A few AI researchers [section «possible directions»] work on bottom-up approach, i.e. starting with low-level objectives (such as maximizing predictability of environment or of effect on environment), then adding higher-level objectives for intrinsic motivation (such as maximizing learning progress or available future options), and only then adding high-level objectives for problems of interest (such as maximizing game score). This approach is expected to lead to more robust solutions for high-level problems because learning with low-level objectives leads to agent also learning self-directing or self-correcting behavior helpful in non-standard or dangerous situations with zero information about them effectively provided by high-level objective. It is quite possible that some set of universal low-level objectives might be derived from a few equations governing flow of energy and information.

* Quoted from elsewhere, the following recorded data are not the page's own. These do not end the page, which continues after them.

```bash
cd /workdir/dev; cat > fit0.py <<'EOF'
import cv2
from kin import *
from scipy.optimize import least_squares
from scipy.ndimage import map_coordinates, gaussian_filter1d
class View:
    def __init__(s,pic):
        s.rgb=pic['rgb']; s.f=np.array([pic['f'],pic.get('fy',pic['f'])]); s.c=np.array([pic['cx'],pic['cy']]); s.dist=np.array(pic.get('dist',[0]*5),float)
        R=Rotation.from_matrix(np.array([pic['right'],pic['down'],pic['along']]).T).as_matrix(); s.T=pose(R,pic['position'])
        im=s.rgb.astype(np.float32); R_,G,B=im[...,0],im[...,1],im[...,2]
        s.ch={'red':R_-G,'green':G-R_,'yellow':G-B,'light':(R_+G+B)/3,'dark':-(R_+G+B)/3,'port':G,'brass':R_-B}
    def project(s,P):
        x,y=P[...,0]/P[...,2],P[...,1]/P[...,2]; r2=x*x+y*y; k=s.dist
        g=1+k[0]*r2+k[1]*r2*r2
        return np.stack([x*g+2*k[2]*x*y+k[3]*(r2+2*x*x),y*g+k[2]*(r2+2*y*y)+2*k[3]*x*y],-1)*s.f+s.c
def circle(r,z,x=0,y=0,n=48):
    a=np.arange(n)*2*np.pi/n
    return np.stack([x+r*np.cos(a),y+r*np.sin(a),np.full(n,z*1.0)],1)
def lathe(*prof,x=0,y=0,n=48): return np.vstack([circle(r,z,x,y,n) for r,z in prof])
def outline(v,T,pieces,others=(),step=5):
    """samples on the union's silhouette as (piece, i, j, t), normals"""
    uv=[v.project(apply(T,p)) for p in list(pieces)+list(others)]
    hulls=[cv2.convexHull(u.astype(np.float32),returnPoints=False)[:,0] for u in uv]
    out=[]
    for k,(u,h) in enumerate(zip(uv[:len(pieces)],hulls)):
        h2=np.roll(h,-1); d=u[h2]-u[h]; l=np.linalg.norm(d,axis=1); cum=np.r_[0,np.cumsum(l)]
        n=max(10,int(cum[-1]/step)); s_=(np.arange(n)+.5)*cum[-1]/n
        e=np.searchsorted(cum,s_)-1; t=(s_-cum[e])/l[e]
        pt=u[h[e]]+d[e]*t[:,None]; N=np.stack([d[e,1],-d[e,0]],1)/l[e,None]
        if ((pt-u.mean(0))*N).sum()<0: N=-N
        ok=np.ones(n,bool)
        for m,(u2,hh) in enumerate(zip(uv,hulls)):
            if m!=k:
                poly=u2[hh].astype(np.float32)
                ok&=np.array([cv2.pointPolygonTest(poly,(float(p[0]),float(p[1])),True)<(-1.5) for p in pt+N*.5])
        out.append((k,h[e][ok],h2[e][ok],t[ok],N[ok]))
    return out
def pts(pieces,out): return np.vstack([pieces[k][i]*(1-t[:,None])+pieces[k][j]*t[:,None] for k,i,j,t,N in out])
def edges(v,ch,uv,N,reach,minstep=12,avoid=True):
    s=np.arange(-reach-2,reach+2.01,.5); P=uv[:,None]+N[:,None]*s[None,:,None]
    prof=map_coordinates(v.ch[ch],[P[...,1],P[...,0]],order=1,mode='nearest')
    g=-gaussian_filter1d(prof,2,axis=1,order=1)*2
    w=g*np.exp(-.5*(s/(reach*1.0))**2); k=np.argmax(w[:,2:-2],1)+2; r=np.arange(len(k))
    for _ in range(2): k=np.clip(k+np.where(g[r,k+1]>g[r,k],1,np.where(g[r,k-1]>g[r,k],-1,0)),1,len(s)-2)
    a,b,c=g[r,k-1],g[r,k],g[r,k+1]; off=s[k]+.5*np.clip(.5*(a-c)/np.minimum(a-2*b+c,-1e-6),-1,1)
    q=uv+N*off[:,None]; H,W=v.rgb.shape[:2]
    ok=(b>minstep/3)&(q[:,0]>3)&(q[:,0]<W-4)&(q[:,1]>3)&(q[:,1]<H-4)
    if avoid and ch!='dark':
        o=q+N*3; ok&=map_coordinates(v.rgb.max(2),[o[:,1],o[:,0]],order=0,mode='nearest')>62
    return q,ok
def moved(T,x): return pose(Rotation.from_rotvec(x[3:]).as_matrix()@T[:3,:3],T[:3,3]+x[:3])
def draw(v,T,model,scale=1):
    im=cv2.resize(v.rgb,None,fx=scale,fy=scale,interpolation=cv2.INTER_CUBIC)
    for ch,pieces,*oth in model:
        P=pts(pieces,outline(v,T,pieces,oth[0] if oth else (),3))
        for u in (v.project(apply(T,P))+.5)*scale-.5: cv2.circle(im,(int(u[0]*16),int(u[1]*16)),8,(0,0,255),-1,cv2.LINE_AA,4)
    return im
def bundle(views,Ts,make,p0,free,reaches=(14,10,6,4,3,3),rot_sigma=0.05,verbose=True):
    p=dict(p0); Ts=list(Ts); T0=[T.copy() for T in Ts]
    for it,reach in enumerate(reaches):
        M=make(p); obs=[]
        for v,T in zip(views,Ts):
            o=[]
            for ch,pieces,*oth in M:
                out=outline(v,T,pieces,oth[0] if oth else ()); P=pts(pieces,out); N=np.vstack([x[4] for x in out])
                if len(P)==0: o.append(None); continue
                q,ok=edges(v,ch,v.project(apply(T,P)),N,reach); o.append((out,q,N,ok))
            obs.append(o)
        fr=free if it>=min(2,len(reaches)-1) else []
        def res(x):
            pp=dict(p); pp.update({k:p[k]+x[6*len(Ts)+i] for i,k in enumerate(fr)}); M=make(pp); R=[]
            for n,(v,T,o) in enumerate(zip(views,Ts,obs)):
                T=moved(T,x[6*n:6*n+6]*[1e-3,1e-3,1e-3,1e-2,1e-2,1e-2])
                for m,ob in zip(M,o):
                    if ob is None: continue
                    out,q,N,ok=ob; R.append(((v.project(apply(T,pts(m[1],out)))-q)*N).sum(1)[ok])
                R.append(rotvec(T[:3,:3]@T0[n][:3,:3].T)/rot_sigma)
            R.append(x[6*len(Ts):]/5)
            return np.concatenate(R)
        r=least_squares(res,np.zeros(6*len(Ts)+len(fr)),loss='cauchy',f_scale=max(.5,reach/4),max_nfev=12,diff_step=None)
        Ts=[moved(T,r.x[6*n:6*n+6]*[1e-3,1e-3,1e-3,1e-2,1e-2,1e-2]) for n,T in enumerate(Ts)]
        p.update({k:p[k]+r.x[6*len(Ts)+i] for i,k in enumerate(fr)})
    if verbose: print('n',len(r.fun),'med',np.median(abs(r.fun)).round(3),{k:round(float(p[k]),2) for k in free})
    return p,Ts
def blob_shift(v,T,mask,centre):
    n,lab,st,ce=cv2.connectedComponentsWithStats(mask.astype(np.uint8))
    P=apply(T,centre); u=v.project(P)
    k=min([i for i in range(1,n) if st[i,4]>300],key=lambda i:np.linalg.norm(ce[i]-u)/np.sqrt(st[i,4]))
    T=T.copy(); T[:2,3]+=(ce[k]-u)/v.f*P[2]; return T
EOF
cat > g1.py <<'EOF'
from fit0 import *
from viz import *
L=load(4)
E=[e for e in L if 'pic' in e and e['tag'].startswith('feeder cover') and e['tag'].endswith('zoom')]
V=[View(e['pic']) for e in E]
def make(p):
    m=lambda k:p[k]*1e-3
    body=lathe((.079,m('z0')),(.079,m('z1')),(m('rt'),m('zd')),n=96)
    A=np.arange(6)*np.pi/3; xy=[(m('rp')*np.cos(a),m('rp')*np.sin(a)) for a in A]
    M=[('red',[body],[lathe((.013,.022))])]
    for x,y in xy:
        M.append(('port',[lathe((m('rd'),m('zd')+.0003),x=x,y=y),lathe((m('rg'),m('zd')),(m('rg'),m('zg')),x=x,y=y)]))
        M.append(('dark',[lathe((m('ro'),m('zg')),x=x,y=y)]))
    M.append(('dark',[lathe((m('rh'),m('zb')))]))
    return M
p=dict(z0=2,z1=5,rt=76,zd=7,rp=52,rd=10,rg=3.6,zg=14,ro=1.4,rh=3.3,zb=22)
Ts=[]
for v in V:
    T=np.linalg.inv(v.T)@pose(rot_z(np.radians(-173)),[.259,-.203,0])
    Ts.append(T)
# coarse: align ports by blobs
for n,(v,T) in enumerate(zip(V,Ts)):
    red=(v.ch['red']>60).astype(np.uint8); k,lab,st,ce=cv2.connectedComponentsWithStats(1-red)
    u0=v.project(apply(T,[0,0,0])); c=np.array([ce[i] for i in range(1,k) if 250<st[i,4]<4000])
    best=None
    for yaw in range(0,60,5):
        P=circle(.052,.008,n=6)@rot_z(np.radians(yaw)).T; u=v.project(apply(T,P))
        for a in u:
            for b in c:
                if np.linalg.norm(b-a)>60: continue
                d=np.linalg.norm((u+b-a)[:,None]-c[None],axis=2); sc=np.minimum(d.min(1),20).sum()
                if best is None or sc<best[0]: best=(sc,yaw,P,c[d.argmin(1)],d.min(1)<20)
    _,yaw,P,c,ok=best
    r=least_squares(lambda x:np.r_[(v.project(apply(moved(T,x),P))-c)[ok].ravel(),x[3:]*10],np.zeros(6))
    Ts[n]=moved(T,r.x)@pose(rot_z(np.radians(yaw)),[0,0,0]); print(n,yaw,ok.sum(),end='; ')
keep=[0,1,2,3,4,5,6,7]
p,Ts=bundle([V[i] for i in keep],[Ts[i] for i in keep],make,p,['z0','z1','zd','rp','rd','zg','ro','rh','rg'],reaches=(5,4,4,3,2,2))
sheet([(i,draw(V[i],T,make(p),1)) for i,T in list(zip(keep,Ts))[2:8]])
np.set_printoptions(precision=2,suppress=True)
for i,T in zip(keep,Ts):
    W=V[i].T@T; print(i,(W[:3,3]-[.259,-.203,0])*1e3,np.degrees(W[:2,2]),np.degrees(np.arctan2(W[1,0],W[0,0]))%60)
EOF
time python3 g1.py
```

So that optimization with those objectives might lead to intelligence of computers in a analogous way to how evolution of the Universe governed by laws of physics leads to intelligence of organisms.

While solving high-level problems in simulated environments such as Go had successes, solving low-level problems such as vision and robotics are yet to have such successes. Humans can’t learn to play Go without first learning to discern board and move stones. Computer can solve some high-level problems without ability to solve low-level ones when high-level problems are abstracted away from low-level subproblems by humans. It is low-level problems which are more computationally complex for both humans and computers although not necessarily more complex as mathematical or engineering problems. It is low-level problems which are prerequisites for commonsense reasoning, i.e. estimating plausibility of given hypothesis from given observations and previously acquired knowledge, which is necessary for machine to adapt to arbitrary given environment and to solve arbitrary high-level problem in that environment [21] [22].

The biggest obstacle to applications in real-world environments as opposed to simulated environments seems to be underconstrained objectives for optimization. Any sufficiently complex model trained with insufficiently constrained objective will exploit any pattern found in training data that relates input to target variables but spurious correlations won’t generalize to testing data [23] [24].

Even billion examples don’t constrain optimization sufficiently and don’t lead to major performance gains in image recognition [25] [26].

Agent finds surprising ways to exploit simulated environment to maximize objective not constrained enough to prevent exploits [27].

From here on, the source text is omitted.